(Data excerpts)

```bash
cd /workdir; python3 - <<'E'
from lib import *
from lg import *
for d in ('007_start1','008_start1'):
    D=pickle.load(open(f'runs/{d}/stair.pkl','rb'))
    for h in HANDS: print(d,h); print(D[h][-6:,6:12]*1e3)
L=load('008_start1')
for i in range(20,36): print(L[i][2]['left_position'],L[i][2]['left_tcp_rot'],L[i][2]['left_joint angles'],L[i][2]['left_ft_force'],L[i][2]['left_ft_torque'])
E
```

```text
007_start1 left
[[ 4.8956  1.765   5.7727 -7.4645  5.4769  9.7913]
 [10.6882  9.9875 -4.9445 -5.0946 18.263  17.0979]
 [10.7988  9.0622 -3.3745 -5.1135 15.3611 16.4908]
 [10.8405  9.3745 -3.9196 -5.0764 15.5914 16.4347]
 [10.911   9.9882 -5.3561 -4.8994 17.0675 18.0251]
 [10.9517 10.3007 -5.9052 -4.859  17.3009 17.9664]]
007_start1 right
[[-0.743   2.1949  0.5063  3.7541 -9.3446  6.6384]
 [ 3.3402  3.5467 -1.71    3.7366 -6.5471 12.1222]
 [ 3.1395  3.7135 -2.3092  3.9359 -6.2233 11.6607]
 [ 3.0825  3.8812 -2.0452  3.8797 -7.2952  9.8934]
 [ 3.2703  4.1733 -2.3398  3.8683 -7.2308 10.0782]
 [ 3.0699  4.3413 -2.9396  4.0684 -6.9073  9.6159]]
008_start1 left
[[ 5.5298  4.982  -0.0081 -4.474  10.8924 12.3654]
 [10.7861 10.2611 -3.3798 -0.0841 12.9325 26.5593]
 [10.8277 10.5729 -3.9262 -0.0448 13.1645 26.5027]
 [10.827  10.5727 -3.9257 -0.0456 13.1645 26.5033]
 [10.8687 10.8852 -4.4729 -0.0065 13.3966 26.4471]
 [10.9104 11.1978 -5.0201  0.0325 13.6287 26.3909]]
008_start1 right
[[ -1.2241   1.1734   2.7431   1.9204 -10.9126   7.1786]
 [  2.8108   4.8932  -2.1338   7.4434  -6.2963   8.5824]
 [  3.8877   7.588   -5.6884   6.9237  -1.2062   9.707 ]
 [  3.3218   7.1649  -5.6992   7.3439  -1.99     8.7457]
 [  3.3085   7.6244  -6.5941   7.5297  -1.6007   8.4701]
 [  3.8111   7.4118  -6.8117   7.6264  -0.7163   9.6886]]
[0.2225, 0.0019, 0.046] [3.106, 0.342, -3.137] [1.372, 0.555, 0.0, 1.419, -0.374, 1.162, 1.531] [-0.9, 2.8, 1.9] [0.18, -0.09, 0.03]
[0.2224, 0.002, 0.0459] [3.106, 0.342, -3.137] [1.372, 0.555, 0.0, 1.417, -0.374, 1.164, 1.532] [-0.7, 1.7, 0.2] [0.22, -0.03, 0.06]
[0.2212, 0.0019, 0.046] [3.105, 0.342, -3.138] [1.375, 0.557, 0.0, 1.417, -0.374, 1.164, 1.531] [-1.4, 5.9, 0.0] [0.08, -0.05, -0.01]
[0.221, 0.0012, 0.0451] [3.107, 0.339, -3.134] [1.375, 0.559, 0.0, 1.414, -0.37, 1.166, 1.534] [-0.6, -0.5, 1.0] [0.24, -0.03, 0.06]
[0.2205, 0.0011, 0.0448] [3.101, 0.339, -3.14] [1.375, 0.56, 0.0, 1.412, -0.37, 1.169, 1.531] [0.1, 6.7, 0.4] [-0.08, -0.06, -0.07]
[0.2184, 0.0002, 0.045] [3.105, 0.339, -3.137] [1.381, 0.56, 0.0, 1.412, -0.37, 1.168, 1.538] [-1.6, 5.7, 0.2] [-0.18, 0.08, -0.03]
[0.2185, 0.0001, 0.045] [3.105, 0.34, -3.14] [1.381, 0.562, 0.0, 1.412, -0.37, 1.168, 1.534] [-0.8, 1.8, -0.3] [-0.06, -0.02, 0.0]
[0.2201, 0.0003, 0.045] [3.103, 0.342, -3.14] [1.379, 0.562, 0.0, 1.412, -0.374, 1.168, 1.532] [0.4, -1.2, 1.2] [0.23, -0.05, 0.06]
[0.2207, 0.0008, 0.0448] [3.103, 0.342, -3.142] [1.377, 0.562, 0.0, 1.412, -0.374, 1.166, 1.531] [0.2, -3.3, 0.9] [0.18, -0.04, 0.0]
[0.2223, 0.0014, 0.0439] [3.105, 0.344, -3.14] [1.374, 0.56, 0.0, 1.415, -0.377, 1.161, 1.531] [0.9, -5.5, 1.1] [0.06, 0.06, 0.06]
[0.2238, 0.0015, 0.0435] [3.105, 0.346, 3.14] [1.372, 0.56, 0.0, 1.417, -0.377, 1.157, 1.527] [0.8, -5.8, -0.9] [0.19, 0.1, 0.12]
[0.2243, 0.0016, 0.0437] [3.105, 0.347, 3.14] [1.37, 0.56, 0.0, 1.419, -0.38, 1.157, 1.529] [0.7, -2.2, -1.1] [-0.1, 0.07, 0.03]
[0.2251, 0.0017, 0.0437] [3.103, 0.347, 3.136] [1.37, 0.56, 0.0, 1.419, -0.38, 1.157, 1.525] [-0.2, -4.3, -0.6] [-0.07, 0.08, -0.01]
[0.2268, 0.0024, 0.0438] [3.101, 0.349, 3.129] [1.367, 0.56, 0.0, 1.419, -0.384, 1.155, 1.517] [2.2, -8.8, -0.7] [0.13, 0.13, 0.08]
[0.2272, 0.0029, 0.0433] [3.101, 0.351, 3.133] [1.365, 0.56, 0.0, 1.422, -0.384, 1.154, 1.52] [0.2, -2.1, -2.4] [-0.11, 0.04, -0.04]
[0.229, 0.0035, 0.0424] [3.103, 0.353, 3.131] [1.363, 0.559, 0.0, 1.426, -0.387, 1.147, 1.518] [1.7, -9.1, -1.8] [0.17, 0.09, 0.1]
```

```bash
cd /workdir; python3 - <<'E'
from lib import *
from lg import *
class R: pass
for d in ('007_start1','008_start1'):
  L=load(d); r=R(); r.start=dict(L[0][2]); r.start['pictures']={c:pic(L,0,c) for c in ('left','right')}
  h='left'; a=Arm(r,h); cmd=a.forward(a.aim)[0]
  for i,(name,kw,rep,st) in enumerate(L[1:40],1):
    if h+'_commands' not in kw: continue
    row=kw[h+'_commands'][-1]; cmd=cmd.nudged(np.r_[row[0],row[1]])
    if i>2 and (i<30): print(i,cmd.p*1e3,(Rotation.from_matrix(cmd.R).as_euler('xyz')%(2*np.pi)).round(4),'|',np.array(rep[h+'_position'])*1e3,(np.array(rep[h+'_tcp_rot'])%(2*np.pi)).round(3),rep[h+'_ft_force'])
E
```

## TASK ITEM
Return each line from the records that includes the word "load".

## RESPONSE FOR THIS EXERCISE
    D=pickle.load(open(f'runs/{d}/stair.pkl','rb'))
L=load('008_start1')
  L=load(d); r=R(); r.start=dict(L[0][2]); r.start['pictures']={c:pic(L,0,c) for c in ('left','right')}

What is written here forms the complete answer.